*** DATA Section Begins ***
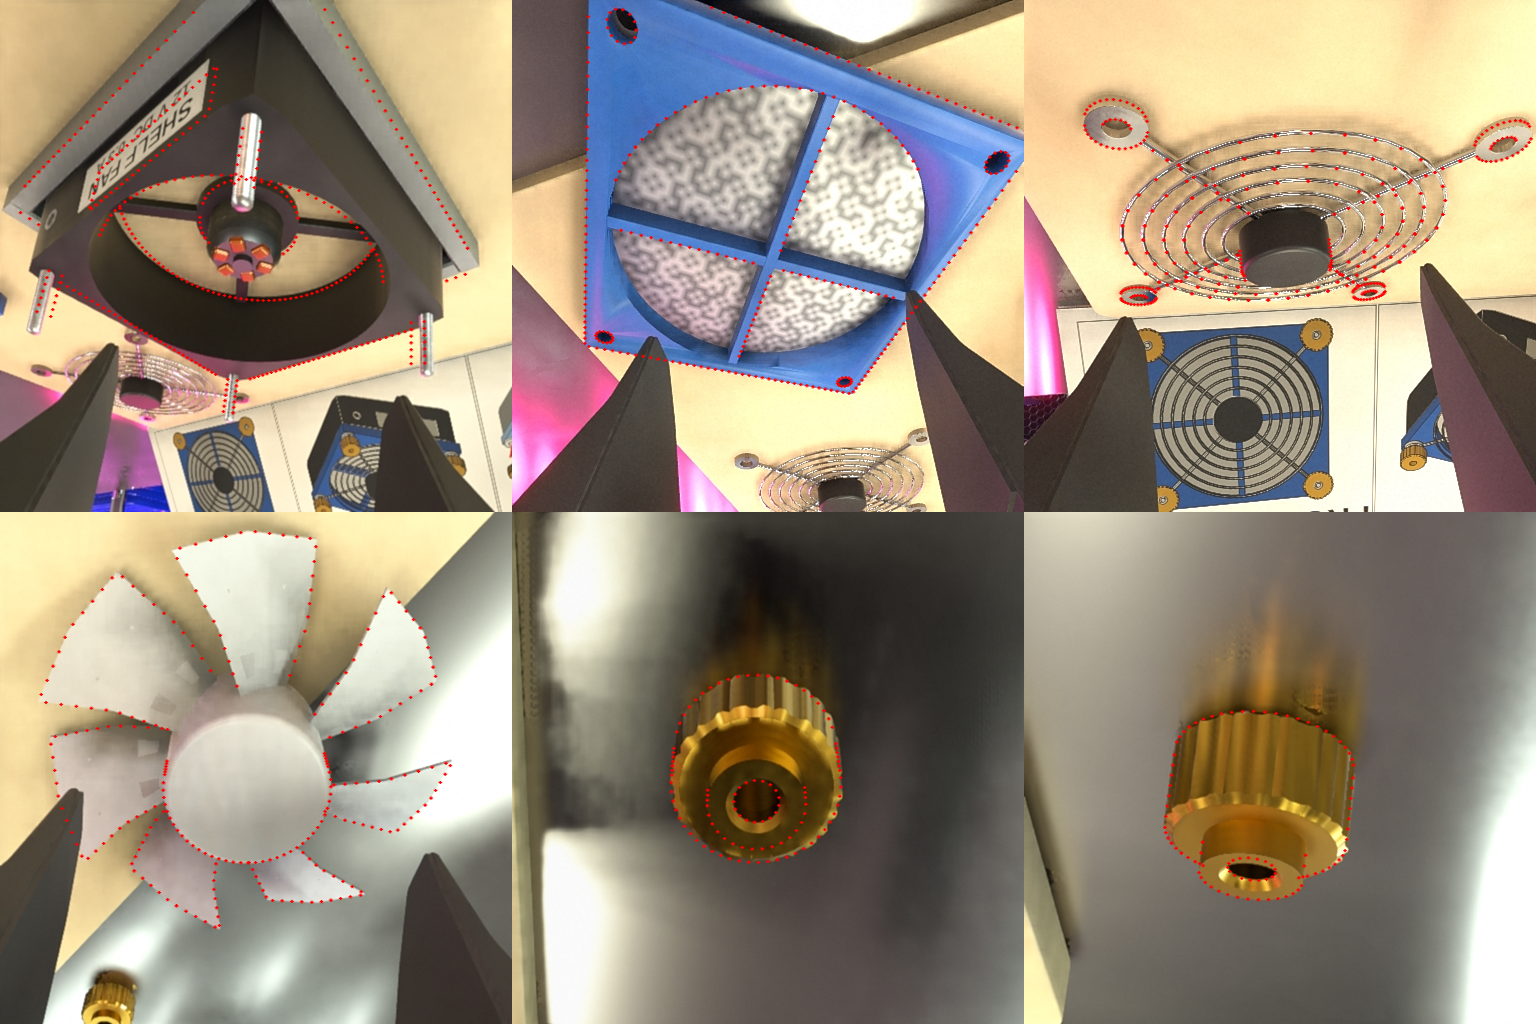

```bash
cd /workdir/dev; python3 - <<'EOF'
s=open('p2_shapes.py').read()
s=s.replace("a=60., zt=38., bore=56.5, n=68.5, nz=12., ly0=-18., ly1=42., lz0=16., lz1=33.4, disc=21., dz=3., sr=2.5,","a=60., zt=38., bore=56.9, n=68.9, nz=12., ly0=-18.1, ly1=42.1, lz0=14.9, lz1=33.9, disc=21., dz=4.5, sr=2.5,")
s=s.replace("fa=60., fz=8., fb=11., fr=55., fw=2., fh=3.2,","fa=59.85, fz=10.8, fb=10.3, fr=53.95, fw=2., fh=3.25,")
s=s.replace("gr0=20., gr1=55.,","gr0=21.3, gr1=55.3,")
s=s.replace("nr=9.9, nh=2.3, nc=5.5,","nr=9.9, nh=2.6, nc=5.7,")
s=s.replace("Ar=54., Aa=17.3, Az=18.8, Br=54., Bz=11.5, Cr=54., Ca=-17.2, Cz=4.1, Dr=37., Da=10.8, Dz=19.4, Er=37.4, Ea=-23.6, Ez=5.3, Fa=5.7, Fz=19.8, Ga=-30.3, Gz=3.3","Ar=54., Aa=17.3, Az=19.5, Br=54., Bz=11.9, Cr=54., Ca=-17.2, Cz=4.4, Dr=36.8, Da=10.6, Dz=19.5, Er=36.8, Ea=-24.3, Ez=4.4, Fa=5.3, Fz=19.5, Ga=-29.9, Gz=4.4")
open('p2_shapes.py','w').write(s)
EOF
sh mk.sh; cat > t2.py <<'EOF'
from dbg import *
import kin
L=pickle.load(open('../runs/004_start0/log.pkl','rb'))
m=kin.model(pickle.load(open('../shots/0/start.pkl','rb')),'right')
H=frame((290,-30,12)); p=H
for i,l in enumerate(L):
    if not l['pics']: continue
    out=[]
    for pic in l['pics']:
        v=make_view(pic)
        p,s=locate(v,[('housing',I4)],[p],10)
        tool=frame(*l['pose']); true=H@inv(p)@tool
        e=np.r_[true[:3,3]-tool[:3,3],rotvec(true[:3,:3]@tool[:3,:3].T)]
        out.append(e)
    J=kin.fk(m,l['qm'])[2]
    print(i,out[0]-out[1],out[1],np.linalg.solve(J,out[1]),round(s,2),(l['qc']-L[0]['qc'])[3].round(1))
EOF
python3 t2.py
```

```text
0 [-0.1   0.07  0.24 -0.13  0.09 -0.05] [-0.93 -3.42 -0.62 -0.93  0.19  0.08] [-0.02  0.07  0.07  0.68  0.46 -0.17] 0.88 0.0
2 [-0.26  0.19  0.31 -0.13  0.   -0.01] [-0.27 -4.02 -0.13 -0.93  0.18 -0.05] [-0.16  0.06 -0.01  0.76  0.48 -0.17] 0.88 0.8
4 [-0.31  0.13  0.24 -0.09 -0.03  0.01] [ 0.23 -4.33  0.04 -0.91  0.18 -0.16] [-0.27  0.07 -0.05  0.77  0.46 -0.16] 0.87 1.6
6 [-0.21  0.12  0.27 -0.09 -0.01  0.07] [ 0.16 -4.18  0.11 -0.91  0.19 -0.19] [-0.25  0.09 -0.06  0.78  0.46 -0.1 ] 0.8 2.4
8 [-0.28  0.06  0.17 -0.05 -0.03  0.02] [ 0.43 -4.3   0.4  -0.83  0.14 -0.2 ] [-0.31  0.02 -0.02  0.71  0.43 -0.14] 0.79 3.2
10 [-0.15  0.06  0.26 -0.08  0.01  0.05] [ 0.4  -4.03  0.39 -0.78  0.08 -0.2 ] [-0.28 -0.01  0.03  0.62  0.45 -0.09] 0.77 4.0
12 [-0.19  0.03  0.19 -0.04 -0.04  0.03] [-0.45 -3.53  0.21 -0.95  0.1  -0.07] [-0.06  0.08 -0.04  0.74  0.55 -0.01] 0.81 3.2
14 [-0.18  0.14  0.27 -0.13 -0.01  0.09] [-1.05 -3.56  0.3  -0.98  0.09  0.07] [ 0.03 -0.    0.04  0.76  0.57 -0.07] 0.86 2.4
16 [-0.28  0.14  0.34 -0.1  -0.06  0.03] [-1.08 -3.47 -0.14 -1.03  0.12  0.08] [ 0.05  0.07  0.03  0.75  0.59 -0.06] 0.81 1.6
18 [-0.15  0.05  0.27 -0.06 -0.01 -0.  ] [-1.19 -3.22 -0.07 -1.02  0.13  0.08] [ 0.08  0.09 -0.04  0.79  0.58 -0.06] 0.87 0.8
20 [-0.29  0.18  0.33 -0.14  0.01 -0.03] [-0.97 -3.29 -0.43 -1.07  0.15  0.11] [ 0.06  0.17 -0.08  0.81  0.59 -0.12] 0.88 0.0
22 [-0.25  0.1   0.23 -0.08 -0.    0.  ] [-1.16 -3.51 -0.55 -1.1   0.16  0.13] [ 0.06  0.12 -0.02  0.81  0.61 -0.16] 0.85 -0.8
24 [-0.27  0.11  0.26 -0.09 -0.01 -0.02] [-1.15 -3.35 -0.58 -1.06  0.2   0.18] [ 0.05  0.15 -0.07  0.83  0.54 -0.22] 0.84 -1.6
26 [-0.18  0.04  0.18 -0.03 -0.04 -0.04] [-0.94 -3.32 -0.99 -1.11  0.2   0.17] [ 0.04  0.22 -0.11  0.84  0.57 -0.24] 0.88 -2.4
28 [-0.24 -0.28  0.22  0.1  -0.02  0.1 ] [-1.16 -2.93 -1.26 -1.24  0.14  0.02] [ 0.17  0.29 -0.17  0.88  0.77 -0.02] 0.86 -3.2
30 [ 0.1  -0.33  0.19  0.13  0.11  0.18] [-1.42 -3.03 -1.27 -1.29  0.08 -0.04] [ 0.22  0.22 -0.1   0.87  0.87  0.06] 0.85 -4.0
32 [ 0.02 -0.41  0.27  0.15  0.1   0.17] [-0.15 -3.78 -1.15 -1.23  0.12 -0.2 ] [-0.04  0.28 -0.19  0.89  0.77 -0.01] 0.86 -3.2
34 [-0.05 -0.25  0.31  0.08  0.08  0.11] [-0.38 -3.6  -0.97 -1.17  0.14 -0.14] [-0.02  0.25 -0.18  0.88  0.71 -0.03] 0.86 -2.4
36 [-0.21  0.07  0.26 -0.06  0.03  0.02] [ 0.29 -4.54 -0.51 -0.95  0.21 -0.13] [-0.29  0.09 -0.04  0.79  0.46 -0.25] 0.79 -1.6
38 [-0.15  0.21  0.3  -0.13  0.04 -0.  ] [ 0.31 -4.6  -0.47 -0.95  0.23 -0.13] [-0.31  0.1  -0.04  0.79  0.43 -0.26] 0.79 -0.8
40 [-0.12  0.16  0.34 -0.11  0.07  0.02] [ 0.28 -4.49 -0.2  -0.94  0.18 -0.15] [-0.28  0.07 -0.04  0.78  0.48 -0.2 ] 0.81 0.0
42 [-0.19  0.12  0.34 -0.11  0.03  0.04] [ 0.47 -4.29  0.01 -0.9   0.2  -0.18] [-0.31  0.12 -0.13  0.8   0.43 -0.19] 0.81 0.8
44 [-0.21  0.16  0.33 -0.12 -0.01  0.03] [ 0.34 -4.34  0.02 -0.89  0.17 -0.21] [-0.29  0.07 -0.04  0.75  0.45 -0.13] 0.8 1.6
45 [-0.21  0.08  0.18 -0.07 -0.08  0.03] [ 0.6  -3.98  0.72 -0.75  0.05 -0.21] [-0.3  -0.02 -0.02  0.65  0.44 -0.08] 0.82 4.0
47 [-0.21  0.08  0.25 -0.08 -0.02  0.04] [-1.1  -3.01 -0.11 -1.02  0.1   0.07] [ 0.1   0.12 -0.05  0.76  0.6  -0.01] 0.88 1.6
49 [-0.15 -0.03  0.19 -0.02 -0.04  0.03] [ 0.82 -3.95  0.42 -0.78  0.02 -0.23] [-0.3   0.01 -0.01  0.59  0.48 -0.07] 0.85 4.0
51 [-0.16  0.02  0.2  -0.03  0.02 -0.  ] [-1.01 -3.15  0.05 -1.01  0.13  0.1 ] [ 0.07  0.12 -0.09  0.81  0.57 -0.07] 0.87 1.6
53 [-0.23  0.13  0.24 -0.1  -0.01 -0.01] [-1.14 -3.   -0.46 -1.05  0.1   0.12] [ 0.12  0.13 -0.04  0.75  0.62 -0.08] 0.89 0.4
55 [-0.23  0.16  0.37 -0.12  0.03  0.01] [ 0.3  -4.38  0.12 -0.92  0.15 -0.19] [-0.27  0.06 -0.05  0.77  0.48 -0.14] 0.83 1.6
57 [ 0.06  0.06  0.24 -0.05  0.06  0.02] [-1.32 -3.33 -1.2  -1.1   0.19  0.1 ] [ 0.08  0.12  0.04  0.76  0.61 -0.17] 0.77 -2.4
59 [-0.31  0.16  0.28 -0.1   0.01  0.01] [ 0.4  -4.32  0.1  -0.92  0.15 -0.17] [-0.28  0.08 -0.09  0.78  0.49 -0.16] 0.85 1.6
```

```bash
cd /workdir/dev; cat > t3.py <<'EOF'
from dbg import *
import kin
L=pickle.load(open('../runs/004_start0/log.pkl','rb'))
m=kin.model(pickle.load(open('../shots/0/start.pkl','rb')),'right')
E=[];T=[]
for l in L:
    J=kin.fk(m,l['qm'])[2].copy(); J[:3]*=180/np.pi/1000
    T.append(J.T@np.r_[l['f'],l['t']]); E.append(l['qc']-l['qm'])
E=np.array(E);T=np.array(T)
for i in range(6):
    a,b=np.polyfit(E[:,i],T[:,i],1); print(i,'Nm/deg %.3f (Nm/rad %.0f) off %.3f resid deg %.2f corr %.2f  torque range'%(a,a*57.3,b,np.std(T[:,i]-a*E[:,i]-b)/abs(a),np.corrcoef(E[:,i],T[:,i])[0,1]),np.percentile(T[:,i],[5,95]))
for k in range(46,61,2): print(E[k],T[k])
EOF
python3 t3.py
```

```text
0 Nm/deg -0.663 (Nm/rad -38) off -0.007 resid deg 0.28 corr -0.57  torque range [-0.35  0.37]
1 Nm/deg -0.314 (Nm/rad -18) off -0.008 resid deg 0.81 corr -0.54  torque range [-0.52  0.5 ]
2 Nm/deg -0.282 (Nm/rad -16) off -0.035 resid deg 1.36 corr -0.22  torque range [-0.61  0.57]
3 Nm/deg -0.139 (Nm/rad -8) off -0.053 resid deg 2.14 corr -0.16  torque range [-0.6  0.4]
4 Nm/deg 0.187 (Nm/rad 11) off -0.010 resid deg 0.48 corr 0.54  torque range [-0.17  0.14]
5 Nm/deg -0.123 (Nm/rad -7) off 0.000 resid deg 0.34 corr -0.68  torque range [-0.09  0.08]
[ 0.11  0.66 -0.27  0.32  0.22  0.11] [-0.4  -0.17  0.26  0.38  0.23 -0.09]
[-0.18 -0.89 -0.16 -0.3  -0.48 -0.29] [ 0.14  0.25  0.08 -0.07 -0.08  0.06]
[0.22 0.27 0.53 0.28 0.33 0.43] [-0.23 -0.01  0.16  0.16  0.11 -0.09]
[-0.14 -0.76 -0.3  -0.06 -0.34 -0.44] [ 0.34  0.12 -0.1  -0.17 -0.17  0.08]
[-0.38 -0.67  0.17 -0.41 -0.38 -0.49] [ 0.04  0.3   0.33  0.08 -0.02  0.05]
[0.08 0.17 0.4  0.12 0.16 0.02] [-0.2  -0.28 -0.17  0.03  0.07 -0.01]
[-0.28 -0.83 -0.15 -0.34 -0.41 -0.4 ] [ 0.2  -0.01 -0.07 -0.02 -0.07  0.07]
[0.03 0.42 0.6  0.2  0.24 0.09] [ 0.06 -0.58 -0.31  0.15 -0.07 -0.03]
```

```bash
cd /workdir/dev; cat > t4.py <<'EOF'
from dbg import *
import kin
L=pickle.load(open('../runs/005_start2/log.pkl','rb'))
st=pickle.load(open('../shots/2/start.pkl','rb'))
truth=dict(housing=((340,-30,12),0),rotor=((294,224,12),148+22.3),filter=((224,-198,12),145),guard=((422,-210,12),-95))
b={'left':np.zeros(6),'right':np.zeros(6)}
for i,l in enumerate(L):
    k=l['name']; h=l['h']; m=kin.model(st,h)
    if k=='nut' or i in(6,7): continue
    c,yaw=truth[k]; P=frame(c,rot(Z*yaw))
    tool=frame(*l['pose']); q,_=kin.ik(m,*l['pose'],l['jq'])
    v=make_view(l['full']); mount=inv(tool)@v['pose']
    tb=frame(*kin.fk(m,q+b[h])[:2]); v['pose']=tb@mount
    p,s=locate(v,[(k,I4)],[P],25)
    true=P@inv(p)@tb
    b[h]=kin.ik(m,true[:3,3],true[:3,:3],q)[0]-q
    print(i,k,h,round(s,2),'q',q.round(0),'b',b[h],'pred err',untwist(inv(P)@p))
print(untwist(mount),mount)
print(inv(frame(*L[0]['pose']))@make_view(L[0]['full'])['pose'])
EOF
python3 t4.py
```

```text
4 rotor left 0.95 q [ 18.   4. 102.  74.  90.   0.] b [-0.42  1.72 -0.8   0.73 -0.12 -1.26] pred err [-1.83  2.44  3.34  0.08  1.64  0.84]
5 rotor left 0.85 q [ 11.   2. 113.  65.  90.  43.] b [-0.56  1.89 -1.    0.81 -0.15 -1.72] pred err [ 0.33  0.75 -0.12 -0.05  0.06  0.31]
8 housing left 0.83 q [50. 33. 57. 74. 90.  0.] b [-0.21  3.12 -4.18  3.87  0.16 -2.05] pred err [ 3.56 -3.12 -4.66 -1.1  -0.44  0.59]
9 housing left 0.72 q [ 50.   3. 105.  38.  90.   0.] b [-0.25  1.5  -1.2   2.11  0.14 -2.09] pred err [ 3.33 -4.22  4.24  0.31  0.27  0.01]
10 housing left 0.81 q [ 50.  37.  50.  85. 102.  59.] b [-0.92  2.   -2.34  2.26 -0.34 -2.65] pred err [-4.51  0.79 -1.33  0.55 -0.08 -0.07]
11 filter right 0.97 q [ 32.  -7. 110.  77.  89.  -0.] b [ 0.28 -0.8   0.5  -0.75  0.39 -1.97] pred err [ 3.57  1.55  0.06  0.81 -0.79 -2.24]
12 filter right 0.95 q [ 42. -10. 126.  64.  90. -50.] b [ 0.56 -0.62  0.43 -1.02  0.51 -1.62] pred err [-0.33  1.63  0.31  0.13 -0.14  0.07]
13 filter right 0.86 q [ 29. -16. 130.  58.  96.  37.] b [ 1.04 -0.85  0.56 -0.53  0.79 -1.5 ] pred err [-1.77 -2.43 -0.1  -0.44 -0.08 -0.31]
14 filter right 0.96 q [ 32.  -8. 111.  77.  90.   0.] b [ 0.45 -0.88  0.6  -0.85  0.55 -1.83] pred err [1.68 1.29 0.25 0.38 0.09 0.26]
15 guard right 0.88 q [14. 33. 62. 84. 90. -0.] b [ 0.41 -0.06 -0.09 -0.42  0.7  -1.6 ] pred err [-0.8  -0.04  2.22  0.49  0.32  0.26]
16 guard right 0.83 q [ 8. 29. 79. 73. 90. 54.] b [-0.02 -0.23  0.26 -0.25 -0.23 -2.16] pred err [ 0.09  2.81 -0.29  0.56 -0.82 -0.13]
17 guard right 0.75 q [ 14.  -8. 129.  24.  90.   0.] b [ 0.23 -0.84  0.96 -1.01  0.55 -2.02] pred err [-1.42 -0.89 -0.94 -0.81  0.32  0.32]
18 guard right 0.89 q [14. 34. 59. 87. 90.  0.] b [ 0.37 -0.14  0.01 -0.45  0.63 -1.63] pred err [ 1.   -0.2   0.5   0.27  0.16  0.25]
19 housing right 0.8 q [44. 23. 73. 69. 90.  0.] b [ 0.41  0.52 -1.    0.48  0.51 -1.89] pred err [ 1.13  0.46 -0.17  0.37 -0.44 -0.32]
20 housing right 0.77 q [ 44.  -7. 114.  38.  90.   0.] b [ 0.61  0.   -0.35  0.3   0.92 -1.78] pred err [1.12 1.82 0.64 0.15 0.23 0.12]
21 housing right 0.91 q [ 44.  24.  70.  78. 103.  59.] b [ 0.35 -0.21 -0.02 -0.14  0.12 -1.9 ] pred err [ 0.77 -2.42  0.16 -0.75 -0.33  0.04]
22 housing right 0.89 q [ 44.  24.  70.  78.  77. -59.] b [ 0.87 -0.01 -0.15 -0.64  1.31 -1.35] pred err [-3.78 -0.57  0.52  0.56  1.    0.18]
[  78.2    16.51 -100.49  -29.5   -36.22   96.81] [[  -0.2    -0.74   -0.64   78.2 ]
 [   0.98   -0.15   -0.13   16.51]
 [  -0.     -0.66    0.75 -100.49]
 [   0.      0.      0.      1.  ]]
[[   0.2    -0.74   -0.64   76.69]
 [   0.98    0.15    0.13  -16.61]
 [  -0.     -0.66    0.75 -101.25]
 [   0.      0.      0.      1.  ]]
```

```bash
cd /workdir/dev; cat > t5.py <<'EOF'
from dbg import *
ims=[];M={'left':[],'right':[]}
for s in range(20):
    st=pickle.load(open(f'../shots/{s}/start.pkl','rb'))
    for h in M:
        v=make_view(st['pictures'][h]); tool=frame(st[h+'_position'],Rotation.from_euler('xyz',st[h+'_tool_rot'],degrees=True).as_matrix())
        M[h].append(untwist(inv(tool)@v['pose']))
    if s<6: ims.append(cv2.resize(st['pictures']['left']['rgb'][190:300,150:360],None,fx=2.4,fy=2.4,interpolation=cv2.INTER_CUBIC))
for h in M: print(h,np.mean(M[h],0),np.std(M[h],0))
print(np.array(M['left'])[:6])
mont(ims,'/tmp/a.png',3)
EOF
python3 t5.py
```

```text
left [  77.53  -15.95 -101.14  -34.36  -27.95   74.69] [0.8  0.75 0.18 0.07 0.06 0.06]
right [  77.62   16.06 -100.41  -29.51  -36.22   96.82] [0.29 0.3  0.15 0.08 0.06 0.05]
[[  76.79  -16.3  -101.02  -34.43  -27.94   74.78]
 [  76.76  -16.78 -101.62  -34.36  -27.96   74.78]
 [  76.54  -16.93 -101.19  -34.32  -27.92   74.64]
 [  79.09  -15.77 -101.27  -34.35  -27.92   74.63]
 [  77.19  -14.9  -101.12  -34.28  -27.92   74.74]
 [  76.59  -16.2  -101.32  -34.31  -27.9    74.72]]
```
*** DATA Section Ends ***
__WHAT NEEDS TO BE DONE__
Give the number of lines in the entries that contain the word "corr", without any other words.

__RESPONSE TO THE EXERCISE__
7